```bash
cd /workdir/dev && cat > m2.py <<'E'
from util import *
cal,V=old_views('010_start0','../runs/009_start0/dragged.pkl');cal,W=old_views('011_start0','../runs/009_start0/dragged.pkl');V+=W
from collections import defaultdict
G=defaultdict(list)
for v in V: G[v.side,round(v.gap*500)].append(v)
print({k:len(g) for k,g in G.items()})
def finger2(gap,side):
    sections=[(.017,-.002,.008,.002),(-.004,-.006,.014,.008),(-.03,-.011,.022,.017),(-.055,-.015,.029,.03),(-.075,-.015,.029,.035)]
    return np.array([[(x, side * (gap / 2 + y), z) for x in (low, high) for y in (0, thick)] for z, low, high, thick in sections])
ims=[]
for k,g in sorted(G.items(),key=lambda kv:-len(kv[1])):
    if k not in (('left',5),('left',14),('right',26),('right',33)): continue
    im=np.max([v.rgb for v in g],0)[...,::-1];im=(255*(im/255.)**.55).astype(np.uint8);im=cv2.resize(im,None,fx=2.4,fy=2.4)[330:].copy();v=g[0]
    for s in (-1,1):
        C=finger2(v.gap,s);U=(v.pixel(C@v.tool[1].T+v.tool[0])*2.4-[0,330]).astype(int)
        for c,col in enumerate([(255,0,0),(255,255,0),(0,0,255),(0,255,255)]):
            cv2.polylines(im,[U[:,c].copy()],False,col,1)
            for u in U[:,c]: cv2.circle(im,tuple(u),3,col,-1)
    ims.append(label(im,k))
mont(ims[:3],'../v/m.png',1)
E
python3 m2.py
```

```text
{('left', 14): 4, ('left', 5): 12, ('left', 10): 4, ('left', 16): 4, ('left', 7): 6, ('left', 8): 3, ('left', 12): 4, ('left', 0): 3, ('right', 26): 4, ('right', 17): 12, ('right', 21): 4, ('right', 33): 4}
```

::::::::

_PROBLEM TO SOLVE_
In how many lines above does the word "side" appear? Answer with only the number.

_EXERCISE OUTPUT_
3